HMS Aboukir was a Middling Type, 74-gun, third rate ship of the line of the Courageux Class, built under Navy Board contract by Thomas and Josiah Brindley at the Quarry House shipyard in Frindsbury.


The Quarry House shipyard on the banks of the river Medway, on the current site of the Canal Tavern was the largest privately owned shipyard on the Medway and at the time they won the contract to build the ship, she was the largest ship they had built. The shipyard's previous owners, Greaves had built HMS Bellerophon (74) and launched her in 1786.

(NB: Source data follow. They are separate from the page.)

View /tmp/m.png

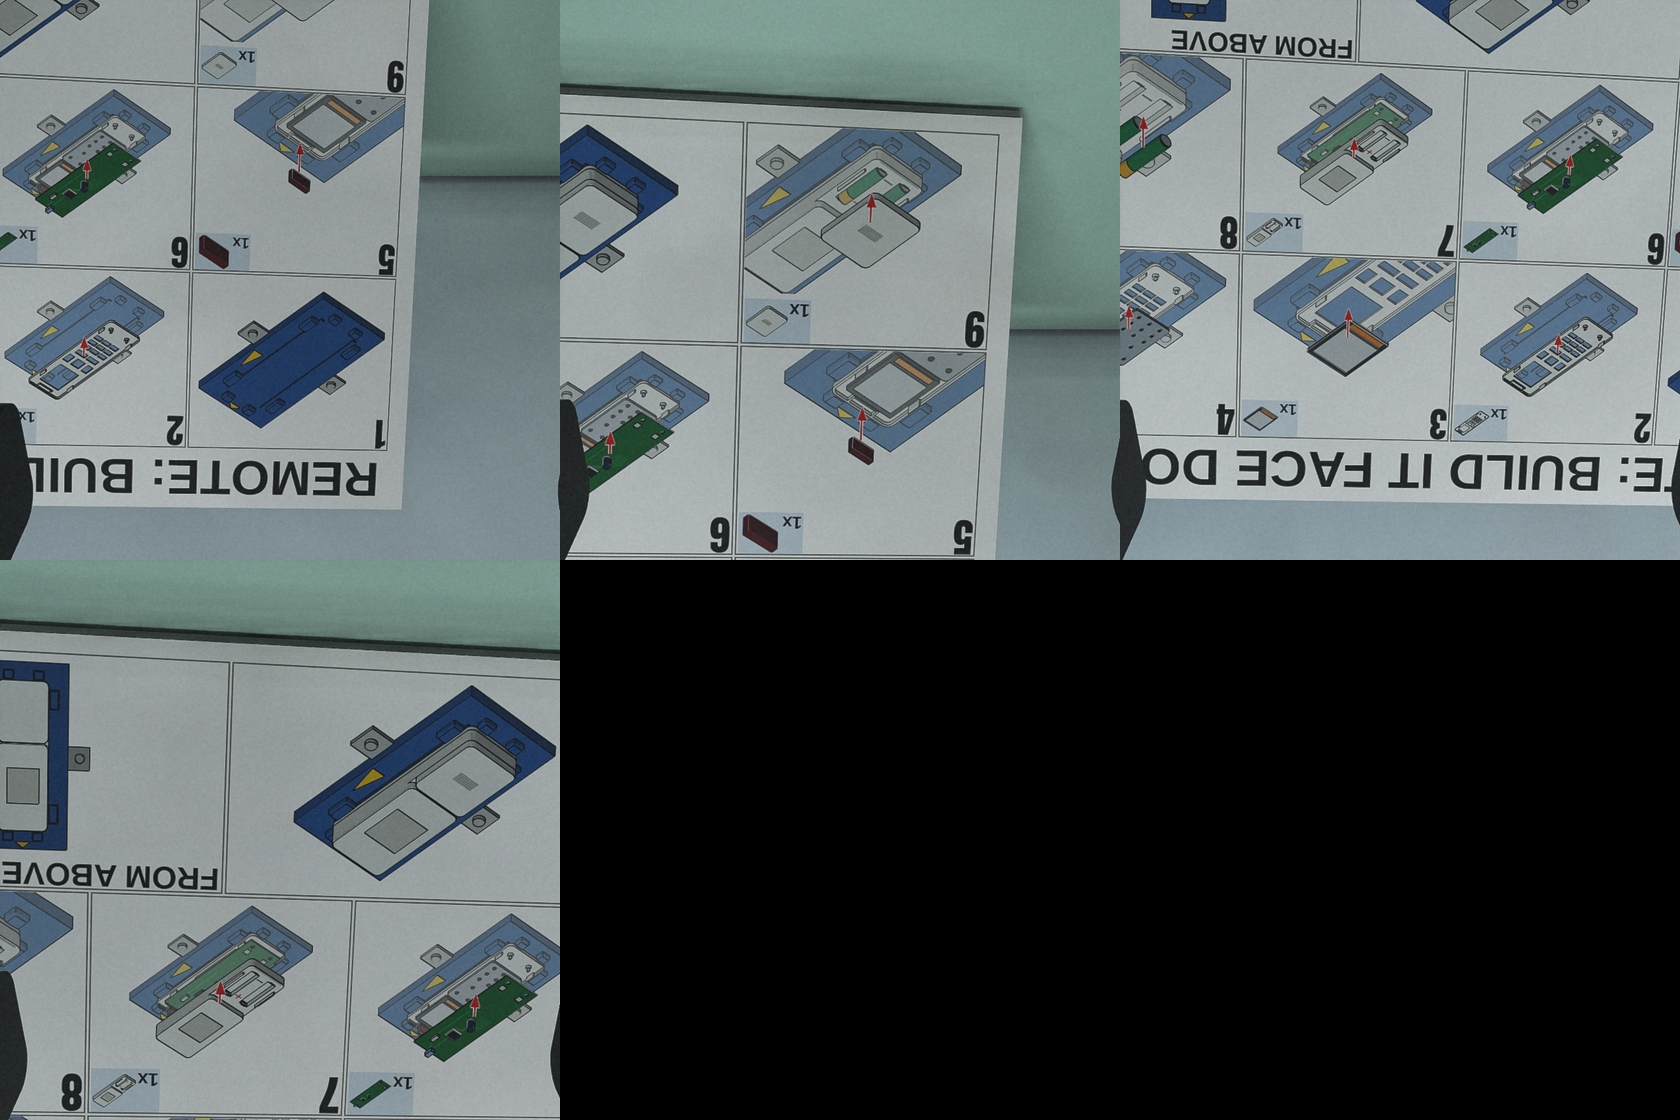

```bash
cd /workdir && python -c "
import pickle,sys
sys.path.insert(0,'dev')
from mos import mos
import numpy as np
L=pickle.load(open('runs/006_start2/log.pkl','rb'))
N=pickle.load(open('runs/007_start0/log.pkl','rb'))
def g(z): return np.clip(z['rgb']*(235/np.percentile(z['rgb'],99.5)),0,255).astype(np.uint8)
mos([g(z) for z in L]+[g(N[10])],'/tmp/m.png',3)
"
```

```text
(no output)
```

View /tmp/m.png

The Courageux Class was a group of six ships, all of which were built in Kent shipyards. Their design was a direct copy of the ex-French HMS Courageux, which had originally been built in Brest as far back as 1753 and was captured during the Seven Years War in 1761, in a remarkable single-ship action by HMS Bellona (74). She served the Royal Navy through the American War of Independence and into the French Revolutionary War before being wrecked with heavy loss of life on the coast of Morocco in December of 1796. Significantly larger than the 74-gun ships the British were building at the time she was captured, her performance and excellent sailing during the American War of Independence convinced the British to copy the design. The first four ships were ordered during the war, but none were ready before it ended. The first ship, HMS Carnatic, was built at Deptford Royal Dockyard and was launched in January of 1783 and for that reason, the class is also known as the Carnatic Class. Of the other ships, HMS Colossus was built under contract by William Cleverley at Gravesend and was launched in 1787, HMS Leviathan was built at the Chatham Royal Dockyard and was launched in 1790, HMS Minotaur was built at the Woolwich Royal Dockyard and was launched in 1793. HMS Aboukir and HMS Bombay were ordered some twenty years after the first four ships, with HMS Bombay being built at the Deptford Royal Dockyard. The design was further refined for the forty ships of the Vengeur Class, which were slightly larger and more heavily armed.


The contract for the construction of HMS Aboukir was signed on the 16th August 1800, but it was to be June of 1804 before her first keel section was laid. The ship was launched with all due ceremony into the River Medway on the 18th November 1807 and she was taken to the Royal Dockyard at Chatham to be fitted out with guns, masts and rigging. She commissioned into the Channel Fleet under Captain George Cockburn in March of 1808, but he only remained in command for a month and he was replaced firstly by Captain Percy Frazer in April and then by Captain George Parker in May. On the 7th July 1808, HMS Aboukir was declared complete at Chatham.  On completion, HMS Aboukir was a ship of 1,703 tons, she was 172ft 5in long on her upper gundeck and 140ft 2in along the keel. She was 47ft 9in wide across the beams, drew 13ft 11in of water at the bows and 18ft at the rudder. The ship was armed with 28 x 32pdr long guns on her lower gundeck, 28 x 18pdr long guns on the upper gundeck, 2 x 9pdr long guns and 2 x 32pdr carronades on her forecastle with 2 x 9pdr long guns and 12 x 32pdr carronades on her quarterdeck and 6 x 18pdr carronades on her poop deck. She was manned by a crew of 640 officers, seamen, boys and Marines.


Courageux Class Plans


Orlop Plan:





Lower Gundeck Plan:





Upper Gundeck Plan:





Quarterdeck and forecastle plans:





Inboard Profile and plan:





Sheer Plan and lines:





A digital model of HMS Colossus, also a Courageux class ship, HMS Aboukir was identical. The small white figure beneath the bowsprit gives an idea of the size of the ship.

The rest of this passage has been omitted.